3D bioprinting is revolutionizing medical research by transforming medical images into human tissue. Mayo Clinic researchers are creating tissue models of different body parts to study and treat complex disorders. This technology could eventually enable 3D bioprinters to mold living cells into therapies and cures.

“3D bioprinters function like traditional 3D printers but use biocompatible materials with living cells to create tissue structures that enhance human health,” explains Kevin Dicker, Ph.D., a bioprinting expert. “These bioprinters are vital tools for accelerating tissue engineering research.”

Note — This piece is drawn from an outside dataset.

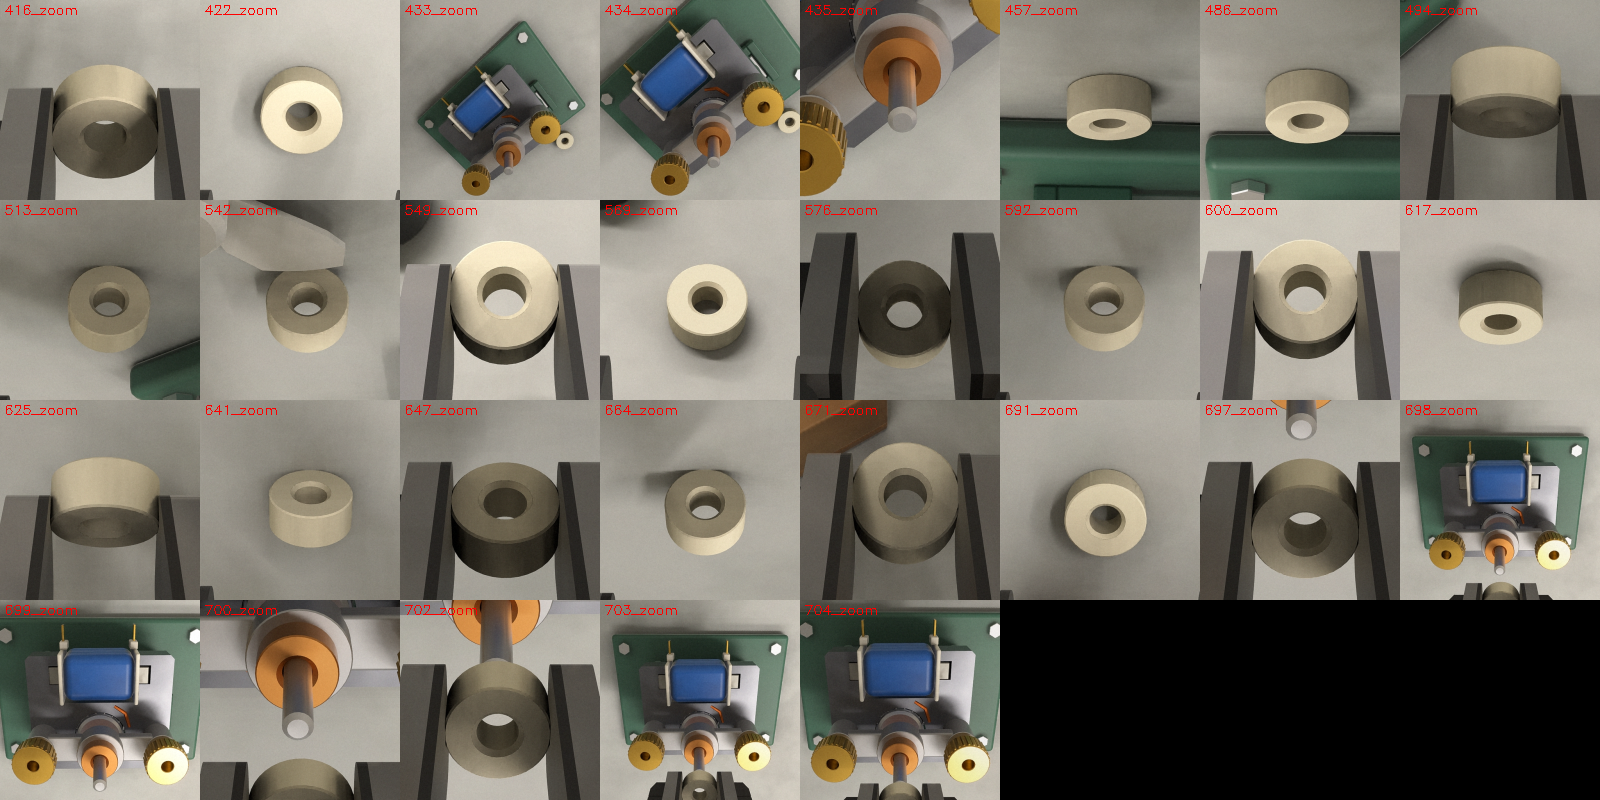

Potential Of 3D Bioprinting In Medical Research

3D bioprinting captivates researchers with its potential to study disease progression and test new treatments for conditions like end-stage organ failure, cartilage defects, and atopic dermatitis (eczema). Dr. Dicker and his team are developing standard procedures for biomanufacturing tissues for early-stage clinical trials. Mayo Clinic aims to integrate tissue engineering into therapies validated through clinical trials.

Bioprinting With Living Cells

Using digital blueprints from MRI or CT scans, 3D bioprinters create tissues layer by layer. This technology precisely places bioinks made from living cells, hydrogels, biomaterials, and growth factors, creating 3D models that mimic human organs, muscles, or cartilage. “We can formulate bioinks with gelatin-like materials and encapsulate living cells to print tissue into desired shapes,” says Dr. Dicker. This innovative method is promising for regenerative medicine, potentially transforming lab research and clinical practices by creating replacements for damaged or diseased tissues.

Bioprinting Human Organs

Advances in 3D bioprinting allow researchers to explore bioprinting human organs. For example, Mayo Clinic has developed bioprinted skin that mimics inflammatory skin diseases. Dr. Saranya Wyles uses this model to study conditions like atopic dermatitis. “Our 3D skin model replicates human skin, providing a platform for studying inflammatory conditions and testing new therapies,” says Dr. Wyles.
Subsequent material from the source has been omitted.